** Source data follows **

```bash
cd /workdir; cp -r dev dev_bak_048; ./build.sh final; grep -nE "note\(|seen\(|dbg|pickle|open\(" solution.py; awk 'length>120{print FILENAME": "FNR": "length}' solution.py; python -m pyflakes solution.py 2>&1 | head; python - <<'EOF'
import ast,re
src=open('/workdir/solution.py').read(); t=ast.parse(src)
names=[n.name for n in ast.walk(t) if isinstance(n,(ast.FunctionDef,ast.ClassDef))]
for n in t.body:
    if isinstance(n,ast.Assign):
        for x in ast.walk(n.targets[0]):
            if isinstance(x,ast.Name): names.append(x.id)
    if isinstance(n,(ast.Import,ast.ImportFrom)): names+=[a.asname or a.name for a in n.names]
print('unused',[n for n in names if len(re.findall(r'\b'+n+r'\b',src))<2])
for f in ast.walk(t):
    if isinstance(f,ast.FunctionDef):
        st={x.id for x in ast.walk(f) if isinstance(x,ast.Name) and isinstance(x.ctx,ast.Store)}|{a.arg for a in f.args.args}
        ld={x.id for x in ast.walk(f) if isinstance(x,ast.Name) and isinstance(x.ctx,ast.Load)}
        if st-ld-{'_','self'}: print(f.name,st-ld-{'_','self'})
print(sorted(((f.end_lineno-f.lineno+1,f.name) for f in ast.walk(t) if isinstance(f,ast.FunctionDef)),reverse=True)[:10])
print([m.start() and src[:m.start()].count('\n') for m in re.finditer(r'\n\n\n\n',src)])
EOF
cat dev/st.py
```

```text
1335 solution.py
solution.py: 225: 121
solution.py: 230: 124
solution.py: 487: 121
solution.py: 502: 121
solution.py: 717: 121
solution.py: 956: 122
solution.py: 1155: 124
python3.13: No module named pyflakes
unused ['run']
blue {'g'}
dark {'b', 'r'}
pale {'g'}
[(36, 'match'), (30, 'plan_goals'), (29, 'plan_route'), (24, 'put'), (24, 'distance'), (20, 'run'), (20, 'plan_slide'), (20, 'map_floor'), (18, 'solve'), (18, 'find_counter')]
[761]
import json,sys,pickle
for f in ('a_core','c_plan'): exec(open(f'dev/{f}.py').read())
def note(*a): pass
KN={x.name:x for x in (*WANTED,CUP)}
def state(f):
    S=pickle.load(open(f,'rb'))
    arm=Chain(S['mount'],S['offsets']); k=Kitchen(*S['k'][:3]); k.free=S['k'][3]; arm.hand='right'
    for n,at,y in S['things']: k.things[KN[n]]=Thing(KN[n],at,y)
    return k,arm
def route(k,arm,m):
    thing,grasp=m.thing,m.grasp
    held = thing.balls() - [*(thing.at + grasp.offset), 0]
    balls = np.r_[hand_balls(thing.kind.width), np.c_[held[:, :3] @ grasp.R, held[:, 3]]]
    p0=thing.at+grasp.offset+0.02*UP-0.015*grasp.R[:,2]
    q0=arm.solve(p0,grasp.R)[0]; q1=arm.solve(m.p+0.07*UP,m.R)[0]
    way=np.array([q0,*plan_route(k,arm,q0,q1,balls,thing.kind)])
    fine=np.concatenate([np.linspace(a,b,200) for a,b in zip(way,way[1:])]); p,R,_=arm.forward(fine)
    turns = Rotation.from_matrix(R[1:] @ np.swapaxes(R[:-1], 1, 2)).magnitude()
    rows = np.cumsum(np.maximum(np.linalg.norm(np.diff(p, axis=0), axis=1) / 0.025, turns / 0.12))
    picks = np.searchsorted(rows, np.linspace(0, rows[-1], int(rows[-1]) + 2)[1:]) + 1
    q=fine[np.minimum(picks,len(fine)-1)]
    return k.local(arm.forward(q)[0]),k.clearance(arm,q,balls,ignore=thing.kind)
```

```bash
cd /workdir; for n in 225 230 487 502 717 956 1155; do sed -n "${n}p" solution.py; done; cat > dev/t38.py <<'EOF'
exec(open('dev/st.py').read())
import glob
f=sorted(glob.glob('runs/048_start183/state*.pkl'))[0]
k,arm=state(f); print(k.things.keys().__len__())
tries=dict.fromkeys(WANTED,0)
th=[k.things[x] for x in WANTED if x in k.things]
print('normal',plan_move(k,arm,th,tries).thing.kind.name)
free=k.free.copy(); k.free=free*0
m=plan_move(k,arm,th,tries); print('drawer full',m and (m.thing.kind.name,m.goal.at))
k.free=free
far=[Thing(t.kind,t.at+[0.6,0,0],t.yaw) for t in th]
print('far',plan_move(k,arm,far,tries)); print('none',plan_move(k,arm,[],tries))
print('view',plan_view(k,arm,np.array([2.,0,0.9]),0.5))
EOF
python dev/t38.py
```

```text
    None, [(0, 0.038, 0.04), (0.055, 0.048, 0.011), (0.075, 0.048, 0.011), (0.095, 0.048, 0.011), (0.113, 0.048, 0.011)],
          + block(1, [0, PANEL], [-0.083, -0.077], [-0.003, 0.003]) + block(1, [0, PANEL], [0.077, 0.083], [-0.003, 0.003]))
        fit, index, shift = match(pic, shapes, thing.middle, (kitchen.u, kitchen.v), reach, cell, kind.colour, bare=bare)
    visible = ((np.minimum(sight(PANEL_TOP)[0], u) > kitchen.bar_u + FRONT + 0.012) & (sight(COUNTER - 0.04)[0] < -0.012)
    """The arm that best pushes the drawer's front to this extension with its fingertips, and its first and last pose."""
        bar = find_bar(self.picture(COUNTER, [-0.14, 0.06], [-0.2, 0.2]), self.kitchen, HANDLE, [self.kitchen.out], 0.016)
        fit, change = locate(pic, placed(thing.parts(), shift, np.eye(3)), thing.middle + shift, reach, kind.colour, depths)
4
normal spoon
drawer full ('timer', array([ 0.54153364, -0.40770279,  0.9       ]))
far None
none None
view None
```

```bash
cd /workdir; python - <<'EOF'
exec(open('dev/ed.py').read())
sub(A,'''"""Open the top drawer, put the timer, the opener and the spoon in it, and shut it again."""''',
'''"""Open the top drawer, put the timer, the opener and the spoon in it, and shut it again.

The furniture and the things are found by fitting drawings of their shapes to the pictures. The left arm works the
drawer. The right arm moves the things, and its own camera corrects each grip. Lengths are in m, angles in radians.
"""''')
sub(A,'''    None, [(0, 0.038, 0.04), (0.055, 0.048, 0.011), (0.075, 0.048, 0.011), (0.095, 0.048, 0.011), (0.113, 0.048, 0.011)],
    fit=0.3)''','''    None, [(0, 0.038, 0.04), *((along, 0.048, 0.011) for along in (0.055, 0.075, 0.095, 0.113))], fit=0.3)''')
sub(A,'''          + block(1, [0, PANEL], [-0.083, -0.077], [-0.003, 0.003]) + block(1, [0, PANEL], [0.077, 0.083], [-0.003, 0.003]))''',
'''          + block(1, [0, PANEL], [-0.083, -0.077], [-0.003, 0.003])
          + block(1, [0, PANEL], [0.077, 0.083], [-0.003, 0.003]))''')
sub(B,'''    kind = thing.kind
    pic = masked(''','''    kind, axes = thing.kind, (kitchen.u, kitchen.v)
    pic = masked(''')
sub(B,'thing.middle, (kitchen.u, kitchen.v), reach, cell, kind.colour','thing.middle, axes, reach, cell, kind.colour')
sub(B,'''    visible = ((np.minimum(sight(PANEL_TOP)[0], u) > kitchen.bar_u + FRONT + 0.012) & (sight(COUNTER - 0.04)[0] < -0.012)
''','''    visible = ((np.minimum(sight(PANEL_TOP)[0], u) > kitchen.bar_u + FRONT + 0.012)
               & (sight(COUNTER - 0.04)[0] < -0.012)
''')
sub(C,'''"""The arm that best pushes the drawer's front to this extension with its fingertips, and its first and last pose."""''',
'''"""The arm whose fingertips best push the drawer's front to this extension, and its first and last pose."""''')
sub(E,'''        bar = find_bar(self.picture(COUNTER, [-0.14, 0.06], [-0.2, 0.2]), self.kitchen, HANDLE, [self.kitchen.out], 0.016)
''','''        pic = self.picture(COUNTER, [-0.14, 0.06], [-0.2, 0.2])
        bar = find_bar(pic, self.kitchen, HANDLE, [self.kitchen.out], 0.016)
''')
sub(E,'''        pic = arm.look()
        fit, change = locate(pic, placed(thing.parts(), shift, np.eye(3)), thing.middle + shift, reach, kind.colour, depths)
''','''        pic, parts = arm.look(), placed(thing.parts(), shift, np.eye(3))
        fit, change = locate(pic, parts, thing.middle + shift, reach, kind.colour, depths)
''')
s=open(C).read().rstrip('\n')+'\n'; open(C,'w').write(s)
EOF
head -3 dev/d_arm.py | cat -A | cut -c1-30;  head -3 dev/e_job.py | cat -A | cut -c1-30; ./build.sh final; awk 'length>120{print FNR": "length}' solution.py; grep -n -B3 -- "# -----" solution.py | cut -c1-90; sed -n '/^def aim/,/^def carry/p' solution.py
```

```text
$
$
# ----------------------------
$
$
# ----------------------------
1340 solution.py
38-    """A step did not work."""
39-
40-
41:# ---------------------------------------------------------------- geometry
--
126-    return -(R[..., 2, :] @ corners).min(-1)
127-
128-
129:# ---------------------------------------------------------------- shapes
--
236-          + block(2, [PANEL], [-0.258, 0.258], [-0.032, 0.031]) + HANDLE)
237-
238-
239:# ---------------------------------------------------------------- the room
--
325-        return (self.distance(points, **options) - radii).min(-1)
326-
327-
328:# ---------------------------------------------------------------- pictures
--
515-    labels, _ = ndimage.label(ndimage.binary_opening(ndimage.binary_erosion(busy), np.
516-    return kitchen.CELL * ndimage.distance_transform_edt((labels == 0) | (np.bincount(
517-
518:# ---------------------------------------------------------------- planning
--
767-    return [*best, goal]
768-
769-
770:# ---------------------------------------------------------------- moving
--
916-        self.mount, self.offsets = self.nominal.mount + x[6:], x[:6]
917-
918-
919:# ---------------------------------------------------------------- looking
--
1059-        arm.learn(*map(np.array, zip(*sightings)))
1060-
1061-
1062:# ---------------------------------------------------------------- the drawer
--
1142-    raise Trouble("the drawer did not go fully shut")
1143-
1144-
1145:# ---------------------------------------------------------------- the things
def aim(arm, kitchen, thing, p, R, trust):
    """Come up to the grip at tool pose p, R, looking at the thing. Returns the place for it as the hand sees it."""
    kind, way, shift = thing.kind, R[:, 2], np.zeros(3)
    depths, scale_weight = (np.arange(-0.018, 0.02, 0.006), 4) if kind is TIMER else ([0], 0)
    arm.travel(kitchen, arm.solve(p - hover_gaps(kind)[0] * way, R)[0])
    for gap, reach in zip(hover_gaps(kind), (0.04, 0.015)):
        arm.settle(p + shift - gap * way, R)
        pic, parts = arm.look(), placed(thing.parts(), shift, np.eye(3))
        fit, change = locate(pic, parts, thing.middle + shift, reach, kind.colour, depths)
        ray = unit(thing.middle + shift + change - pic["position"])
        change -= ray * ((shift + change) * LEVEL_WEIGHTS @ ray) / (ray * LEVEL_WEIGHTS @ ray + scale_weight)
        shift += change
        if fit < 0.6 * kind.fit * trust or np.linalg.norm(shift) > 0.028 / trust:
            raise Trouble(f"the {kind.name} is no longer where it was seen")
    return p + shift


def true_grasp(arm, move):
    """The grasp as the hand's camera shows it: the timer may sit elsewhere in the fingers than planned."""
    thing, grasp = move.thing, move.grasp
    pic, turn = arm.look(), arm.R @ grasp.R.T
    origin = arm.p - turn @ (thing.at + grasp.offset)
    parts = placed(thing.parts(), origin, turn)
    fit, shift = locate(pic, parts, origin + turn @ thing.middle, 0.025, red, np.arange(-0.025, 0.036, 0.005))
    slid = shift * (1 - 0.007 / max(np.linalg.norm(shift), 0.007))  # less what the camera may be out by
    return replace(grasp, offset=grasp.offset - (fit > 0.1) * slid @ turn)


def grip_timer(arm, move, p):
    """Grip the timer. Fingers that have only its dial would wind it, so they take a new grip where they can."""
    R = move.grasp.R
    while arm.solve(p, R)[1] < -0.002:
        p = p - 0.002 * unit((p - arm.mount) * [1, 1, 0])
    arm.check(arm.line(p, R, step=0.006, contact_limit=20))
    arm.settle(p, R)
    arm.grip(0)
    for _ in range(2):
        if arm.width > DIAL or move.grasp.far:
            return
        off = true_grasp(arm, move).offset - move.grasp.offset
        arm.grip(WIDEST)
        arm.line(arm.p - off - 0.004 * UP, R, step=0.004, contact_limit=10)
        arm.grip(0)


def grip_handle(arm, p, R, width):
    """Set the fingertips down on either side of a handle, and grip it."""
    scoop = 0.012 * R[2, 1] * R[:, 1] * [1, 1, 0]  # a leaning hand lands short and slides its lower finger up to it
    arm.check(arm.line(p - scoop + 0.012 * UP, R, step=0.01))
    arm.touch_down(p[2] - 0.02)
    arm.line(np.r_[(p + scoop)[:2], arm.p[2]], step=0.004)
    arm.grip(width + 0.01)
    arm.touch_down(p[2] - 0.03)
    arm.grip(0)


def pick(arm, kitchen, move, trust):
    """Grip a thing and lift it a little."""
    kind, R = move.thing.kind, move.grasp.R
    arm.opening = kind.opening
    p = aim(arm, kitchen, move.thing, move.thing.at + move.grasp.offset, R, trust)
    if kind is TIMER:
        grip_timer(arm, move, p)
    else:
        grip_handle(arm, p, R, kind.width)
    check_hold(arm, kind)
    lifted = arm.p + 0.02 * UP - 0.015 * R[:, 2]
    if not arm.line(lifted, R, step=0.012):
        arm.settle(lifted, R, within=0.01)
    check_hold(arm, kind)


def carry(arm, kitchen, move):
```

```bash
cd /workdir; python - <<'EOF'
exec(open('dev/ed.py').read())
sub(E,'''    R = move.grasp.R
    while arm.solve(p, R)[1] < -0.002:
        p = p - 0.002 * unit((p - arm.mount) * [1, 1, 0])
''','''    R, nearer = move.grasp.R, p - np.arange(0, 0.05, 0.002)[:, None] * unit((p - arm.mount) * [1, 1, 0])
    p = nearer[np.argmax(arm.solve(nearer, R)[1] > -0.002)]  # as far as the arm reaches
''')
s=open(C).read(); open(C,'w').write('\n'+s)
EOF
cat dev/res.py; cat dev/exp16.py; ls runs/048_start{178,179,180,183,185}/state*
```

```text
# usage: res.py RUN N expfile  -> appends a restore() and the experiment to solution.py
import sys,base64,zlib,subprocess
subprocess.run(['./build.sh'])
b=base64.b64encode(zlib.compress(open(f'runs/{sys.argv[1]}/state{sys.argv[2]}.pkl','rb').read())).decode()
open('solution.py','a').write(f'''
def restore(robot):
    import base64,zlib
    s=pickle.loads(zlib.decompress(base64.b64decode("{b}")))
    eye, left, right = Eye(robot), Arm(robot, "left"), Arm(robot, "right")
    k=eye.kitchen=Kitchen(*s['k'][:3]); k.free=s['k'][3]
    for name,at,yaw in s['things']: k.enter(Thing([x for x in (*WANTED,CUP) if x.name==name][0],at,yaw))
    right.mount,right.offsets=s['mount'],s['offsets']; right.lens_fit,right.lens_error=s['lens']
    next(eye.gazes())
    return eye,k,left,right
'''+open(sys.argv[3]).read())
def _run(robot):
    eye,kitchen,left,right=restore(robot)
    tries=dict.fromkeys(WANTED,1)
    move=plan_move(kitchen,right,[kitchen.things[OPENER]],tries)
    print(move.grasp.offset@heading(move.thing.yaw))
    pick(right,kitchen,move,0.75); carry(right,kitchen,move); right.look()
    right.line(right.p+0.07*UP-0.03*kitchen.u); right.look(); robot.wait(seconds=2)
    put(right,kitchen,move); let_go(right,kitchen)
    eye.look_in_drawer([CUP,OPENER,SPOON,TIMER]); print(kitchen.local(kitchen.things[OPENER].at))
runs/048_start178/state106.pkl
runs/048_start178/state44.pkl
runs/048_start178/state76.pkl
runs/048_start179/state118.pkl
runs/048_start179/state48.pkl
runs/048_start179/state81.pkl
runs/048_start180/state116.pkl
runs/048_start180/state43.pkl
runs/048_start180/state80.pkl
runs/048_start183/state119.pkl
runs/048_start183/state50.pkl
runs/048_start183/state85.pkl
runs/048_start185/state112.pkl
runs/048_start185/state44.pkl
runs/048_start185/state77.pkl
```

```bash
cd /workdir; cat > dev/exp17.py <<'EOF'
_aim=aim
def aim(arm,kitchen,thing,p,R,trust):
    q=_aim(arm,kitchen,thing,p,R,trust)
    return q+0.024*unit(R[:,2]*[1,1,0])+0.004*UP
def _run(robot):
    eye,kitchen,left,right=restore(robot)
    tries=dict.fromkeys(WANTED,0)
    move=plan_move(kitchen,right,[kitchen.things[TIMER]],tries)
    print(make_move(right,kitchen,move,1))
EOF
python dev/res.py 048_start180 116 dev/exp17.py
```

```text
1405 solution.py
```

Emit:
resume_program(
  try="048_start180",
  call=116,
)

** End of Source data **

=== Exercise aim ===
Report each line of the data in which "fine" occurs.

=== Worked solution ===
    fine=np.concatenate([np.linspace(a,b,200) for a,b in zip(way,way[1:])]); p,R,_=arm.forward(fine)
    q=fine[np.minimum(picks,len(fine)-1)]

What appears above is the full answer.